Google PageSpeed Insights checker provides reports based on real and "artificial" data. So, it's important to know what metrics to focus on to improve not only the technical side but user experience. 

In this guide, you'll find everything you need to excel in GooglePageSpeed Insights and finally take your website to the "green zone". 

Note: if you manage your store on Magento, find a ready-made solution to speed up Magento as we go on.

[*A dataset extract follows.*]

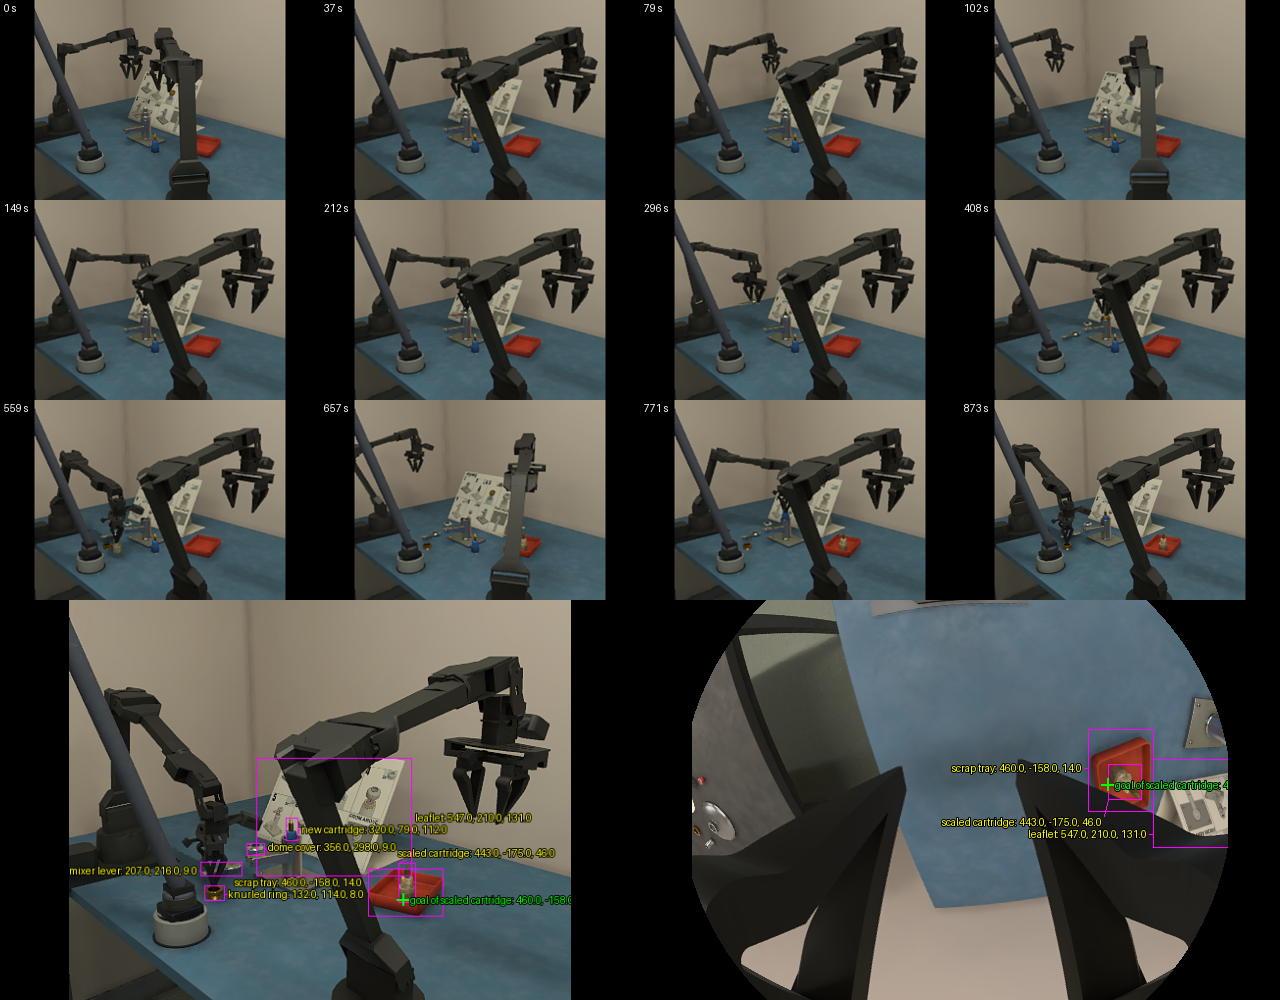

What is Google PageSpeed Insights?

Google PageSpeed Insights (PSI) is a free tool that analyses your website performance in terms of loading time, responsiveness and user experience on mobile and desktop devices. It uses a 0-100 store scale to give feedback on how your web application is doing:

  • Green — 90 and above — good performance
  • Yellow — 50-89 — needs improvement
  • Red — below 50 — poor performance

google page speed insights test

Pro tip: there's no need to obsess over the 100 score since it's nearly impossible to reach for all pages. It's best to focus on better user experience and relevance if you want your visitors to stick and convert.

Google PageSpeed Insights uses free speed audits to assess your website performance and quality. Thus, it provides reports based on different types of data:

  • Lab data — collected in a controlled environment by Lighthouse. It shows how artificially defined or "fake" users may interact with your website. While good for debugging purposes this data doesn't show real-life user experience. 
  • Field data — extracted from Chrome User Experience report and shows how real users interact with your website. However, it includes fewer metrics.

Note: since PSI shows you data only from one user session and includes aggregate data, it shouldn't be the only performance testing tool to use. 

Does Google Pages Speed Insights Store Affect SEO?

Although website speed is a known ranking factor, it's not like Google runs your website through PSI to rank you. It's the user experience that matters the most.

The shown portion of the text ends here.